We can now legitimately turn to the exemplification of whole–part influence in the mind–brain–body relation (pp.59ff.) as a resource for modelling God’s interaction with the world. When we do so the ascendancy of the ‘personal’ as a category for explicating the wholeness of human agency comes to the fore and the traditional, indeed biblical, model of God as in some sense a personal agent in the world is rehabilitated. It is re-established here in a quite different metaphysical, non-dualist framework from that of much traditional theology but now consistently with the understanding of the world which the sciences provide. Accounts of religious experience are, of course, deeply suffused with the language of personal interaction with God and at this point our philosophical and theological explorations towards God begin to make contact with the common experiences of believers in God.

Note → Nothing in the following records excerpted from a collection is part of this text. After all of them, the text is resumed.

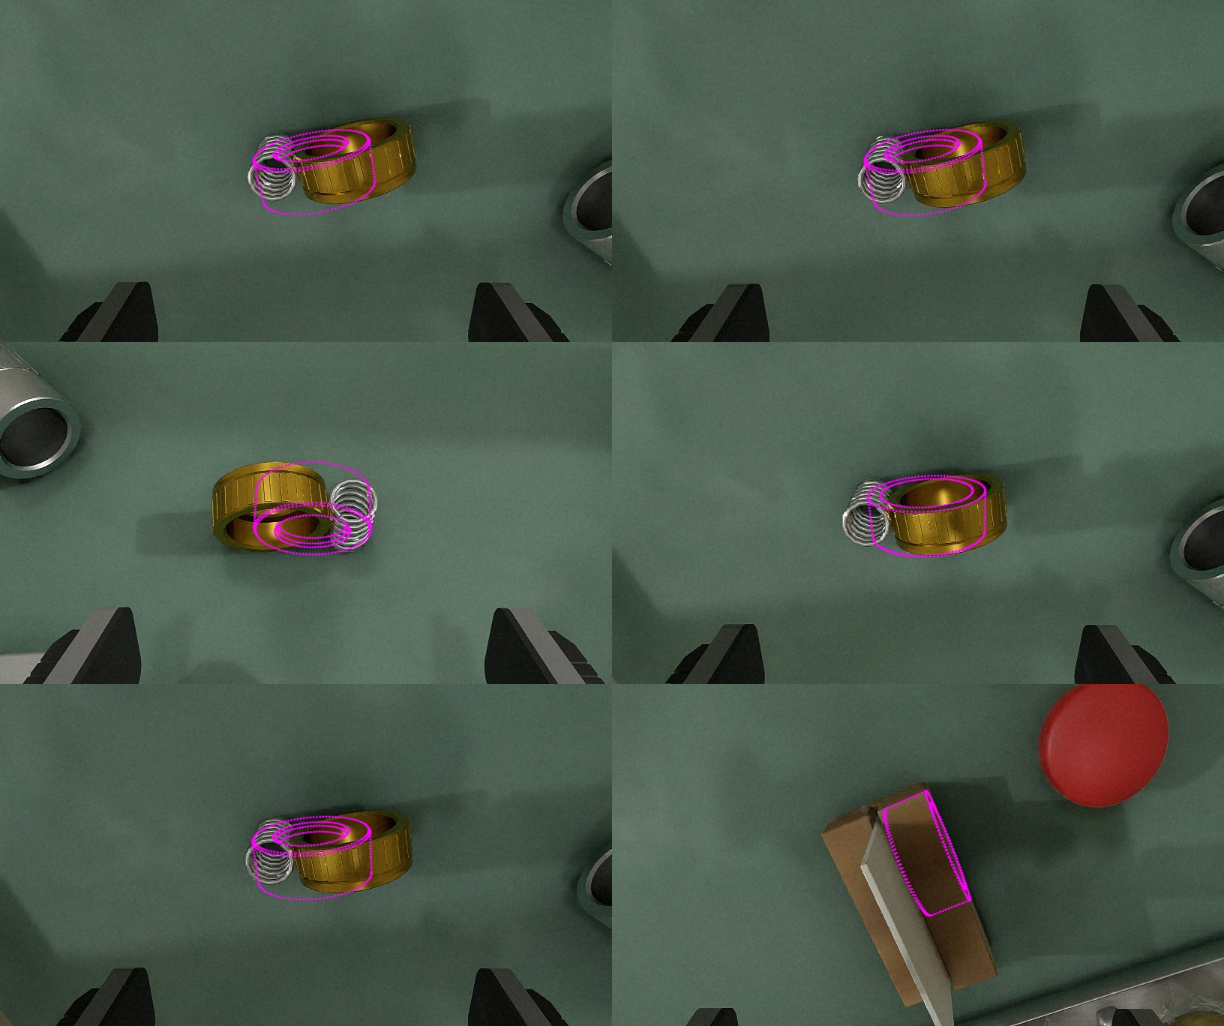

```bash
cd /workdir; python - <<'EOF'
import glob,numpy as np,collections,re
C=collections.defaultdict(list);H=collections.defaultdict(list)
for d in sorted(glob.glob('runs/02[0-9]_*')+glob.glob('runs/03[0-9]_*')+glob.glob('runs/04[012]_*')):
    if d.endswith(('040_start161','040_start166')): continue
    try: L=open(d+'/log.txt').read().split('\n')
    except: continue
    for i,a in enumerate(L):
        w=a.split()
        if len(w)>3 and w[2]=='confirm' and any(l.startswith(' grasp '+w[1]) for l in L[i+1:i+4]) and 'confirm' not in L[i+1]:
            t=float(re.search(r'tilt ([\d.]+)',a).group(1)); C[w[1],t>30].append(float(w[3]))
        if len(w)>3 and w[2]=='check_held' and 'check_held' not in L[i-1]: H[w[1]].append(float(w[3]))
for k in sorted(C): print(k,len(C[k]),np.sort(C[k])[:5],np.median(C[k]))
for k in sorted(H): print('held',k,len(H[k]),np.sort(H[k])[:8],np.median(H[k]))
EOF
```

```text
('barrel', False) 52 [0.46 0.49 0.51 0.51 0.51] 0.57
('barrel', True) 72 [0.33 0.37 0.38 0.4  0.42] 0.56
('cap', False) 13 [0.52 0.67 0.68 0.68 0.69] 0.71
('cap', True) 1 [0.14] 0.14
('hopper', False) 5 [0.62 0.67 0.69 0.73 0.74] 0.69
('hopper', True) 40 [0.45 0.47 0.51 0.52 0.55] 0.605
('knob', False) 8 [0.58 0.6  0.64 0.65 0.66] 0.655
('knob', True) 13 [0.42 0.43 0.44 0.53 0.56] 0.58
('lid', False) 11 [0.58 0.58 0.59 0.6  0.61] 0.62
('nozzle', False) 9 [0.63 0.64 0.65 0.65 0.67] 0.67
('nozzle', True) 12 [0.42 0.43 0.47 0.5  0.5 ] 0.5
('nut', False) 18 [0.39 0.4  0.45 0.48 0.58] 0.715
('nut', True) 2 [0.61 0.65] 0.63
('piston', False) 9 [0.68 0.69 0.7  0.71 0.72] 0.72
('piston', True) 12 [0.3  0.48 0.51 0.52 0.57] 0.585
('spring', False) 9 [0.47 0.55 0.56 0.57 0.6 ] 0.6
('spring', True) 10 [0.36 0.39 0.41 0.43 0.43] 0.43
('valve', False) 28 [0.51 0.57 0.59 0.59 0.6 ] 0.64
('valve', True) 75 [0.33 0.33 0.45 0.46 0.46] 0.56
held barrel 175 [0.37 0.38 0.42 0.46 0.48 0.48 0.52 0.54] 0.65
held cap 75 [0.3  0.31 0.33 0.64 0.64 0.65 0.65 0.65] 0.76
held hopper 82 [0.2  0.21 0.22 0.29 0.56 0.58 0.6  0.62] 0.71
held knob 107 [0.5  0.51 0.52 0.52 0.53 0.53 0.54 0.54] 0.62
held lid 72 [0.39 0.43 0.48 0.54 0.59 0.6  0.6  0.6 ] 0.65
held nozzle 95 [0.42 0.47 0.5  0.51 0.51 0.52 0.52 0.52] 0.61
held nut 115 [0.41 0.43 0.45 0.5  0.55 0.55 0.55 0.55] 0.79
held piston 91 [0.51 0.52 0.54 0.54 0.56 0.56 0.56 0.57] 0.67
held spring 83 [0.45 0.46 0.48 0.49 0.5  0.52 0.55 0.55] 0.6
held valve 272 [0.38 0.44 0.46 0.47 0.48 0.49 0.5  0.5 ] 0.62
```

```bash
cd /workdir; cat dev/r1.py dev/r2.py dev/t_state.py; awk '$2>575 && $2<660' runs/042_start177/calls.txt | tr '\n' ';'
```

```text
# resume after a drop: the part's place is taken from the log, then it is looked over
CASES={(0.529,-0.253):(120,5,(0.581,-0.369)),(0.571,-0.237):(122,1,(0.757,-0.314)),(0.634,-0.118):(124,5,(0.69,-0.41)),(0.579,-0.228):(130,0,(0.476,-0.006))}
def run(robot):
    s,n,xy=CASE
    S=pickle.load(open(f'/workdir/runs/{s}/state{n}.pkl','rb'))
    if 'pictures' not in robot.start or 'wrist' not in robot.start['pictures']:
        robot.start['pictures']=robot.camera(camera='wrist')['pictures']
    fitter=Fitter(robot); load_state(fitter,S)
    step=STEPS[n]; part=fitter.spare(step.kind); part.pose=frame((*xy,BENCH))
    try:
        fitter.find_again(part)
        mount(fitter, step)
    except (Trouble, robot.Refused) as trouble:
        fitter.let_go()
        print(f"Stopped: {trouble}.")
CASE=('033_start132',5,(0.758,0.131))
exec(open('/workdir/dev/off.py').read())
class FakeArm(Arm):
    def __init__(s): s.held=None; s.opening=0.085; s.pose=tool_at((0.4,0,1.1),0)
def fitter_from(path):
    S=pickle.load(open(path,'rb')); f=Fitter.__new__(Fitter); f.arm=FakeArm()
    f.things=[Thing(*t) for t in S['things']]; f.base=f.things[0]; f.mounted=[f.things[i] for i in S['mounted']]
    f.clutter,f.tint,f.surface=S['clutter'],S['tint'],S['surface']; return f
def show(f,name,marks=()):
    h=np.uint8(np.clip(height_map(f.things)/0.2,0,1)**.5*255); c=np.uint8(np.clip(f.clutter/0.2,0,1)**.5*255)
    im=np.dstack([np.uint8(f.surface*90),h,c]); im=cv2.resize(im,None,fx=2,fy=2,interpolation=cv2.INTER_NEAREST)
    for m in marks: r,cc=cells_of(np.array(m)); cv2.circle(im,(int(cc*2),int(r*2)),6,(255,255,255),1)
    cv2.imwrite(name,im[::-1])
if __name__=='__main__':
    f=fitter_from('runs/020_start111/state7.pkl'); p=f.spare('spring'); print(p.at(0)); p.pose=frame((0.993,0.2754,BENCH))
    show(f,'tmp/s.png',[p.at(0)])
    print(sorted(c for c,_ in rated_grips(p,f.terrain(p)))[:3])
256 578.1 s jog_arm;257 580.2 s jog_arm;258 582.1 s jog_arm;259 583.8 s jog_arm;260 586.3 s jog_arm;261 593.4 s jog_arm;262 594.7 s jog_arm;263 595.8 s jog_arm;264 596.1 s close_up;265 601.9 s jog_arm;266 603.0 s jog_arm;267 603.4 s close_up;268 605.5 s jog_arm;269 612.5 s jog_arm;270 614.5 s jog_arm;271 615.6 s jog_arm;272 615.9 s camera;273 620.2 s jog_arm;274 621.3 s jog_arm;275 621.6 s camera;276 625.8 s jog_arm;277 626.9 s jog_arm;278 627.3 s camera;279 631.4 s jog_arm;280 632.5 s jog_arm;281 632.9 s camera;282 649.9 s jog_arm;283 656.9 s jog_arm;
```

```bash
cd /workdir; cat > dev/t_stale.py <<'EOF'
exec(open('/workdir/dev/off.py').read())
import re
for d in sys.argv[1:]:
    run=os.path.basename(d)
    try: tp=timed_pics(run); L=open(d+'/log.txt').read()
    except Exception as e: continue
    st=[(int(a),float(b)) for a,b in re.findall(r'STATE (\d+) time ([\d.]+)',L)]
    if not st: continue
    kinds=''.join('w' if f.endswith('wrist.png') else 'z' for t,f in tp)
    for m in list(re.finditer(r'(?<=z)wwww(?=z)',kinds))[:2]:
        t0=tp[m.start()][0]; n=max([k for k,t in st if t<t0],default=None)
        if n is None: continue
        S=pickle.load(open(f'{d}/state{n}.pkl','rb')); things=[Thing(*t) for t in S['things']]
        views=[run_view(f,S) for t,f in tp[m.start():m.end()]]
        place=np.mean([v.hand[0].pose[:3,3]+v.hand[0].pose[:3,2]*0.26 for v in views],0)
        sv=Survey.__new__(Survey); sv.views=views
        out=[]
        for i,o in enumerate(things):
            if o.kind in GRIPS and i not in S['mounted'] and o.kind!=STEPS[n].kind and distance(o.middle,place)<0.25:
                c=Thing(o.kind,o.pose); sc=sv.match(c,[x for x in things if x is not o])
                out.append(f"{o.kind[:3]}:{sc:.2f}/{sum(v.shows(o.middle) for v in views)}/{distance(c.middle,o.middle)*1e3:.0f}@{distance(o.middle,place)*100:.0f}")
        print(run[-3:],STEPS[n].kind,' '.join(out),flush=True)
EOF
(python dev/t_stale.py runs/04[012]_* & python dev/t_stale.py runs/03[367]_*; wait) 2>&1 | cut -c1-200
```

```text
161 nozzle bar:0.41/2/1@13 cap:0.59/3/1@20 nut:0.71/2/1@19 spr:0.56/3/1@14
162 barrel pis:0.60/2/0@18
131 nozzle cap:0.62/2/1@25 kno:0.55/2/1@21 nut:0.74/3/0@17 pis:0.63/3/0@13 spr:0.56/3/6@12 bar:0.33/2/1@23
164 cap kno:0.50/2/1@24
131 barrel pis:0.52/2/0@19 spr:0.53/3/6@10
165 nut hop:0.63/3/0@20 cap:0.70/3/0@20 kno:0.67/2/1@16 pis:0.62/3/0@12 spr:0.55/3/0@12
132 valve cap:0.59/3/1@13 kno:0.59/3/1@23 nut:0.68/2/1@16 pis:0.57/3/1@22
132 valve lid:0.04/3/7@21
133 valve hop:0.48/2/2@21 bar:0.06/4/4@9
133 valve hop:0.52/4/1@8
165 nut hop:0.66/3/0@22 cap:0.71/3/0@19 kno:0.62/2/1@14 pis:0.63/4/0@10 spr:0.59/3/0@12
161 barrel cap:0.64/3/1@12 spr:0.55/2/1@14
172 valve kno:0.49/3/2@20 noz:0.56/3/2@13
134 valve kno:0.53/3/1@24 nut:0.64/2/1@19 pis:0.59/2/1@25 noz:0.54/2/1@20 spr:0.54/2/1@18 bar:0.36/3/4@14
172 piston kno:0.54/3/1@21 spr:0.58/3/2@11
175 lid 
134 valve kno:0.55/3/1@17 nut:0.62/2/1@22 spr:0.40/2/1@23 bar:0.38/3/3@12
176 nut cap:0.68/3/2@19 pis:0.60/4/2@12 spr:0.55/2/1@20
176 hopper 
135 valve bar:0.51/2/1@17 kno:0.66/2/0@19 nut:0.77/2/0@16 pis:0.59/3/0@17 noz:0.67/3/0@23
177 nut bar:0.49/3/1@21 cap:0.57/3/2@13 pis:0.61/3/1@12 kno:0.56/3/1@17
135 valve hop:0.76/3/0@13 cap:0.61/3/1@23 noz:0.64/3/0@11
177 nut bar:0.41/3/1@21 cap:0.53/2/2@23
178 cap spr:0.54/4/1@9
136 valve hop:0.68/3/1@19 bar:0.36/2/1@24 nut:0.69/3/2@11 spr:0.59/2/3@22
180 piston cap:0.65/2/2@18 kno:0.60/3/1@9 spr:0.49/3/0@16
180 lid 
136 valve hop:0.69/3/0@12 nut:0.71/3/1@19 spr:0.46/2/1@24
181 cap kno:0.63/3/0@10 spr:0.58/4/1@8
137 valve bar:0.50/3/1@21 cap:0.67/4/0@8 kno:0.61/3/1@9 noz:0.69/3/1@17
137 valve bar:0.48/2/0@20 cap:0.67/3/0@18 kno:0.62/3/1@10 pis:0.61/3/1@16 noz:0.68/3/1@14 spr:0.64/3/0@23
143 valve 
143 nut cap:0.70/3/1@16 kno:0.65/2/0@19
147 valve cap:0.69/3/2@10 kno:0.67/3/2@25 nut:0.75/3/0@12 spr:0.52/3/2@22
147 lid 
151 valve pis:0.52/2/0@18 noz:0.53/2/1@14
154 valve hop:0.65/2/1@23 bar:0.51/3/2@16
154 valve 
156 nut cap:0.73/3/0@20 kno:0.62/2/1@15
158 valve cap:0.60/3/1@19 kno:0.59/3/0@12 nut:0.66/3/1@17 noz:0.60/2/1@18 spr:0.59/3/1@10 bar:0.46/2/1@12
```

When we were using non-human systems in their whole–part relationships as a model for God’s relation to the world in special providence, we resorted to the idea of a flow of information as a helpful pointer to what might be conceived as crossing the ontological gap between God and the world-as-a-whole. But now as we turn to more personal categories to explicate this relation and interchange, it is natural to interpret the flow of information between God and the world, including humanity, in terms of the communication that occurs between persons – rather in the way that a flow of information in the technical engineering sense transmutes, say in a telephone call, in the human brain into ‘information’ in the ordinary sense of the word, so that communication occurs between persons. Thus, whatever else may be involved in God’s personal interaction with the world, communication must be involved and this raises the question of to whom God might be communicating. There would not have been such intense investigations into scientific perspectives on divine action if it had not been the case that humanity distinctively and, it appears, uniquely has regarded itself as the recipient of communication from God. But in what ways has the reception of communication from God been understood and experienced?